The facts in evidence are practically undisputed. The plaintiff was the insured in two twenty-year life endowment *272 policies of the defendant company; one, for $1500, dated January 18,1930; and the other, for $2000, dated December 11,1930. Each policy provides for the payment of total and permanent disability benefits. The contract of the parties respecting these benefits is clearly set forth in each policy. Excluding minor variations that are not pertinent in this case, the controlling provisions of that contract are the same in each instance. Hereafter, for convenience, the term “policy” and “contract” will include both policies and both contracts for disability benefits.

Among the provisions in the policy as to the payment of benefits for disability is one which requires that the disability be total and also permanent or deemed to be permanent; and another is one which requires that proof of such disability be submitted to the company during the existence of total disability. The provisions relating to the waiver of premiums or the period during which, under certain conditions, the total disability shall be deemed to be permanent need not be specifically mentioned, as they have no material bearing on the decisive issue in the instant case.

The plaintiff, who was fifty-two years of age at the time of the trial in April 1938, testified that, on December 8, 1933, while he was working as a mechanic for the Mack Truck Company of Providence, fixing a motor, the flywheel of the motor, which was being lifted by himself and two other men, fell on his right hand and severely injured it. He was immediately taken to a hospital where his right index finger was amputated. The diagnosis on discharge from that institution after ten days was “compound comminuted fracture of proximal phalanges of the second and third fingers of the right hand, plus multiple contusions and lacerations of hand. Condition on discharge: Improved.” He returned to the hospital for treatment from time to time until January 1935, following which date he himself treated the hand by bathing and massage until September of that year, when he went to work for the Abrasive Tool Company. *273 Since then he has been gainfully employed at his trade, his work with that concern being of a lighter nature than what he was doing at the time of his injury.
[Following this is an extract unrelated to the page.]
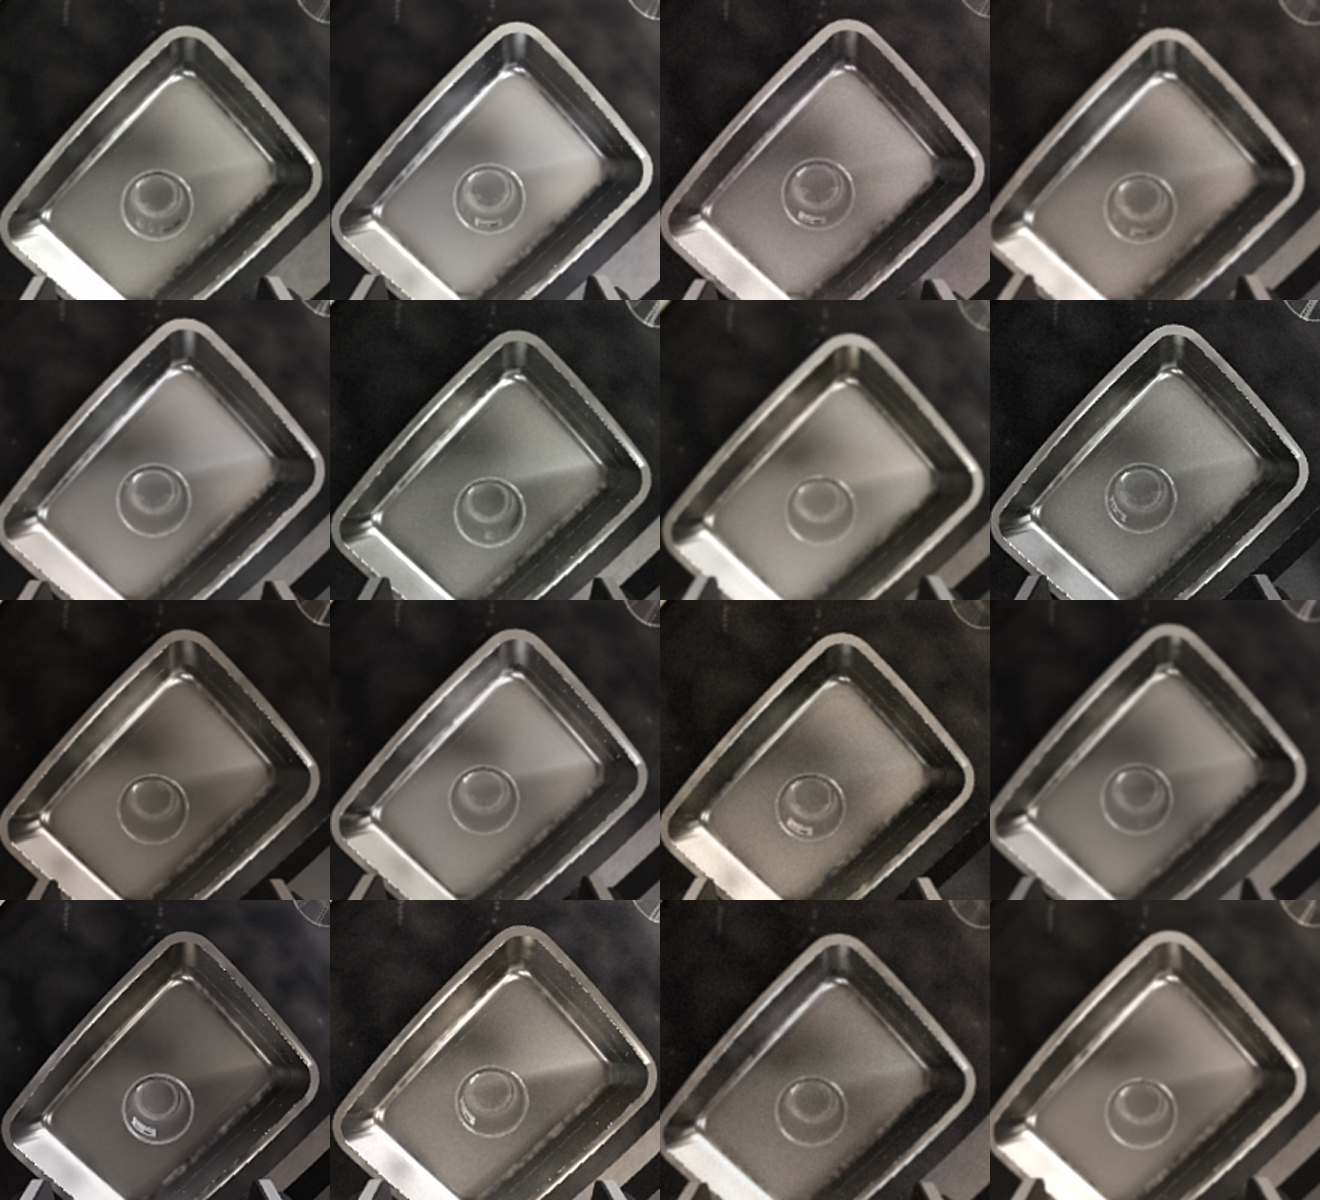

The undisputed evidence further shows that the premiums on the policy were always paid at the defendant’s office in Providence, and that they were so paid regularly up to the time that this action was instituted. On December 11, 1933, three days after the plaintiff was injured, the plaintiff’s wife went to the defendant’s office to pay a premium which was due. She testified that she tried to pay the premium with a check payable to her husband and some cash; that the cashier, observing that the check was not endorsed, called her attention to this fact, whereupon she informed the cashier that her husband was unable to endorse it because he was in the hospital; that the cashier then called the manager, to whom the witness explained why her husband could not endorse the check and described to him the injury that he had sustained; that the manager advised her to try and have her husband endorse the check with his left hand; that she did as he advised and that a few days later she brought the endorsed check to the defendant’s office and received the premium receipt.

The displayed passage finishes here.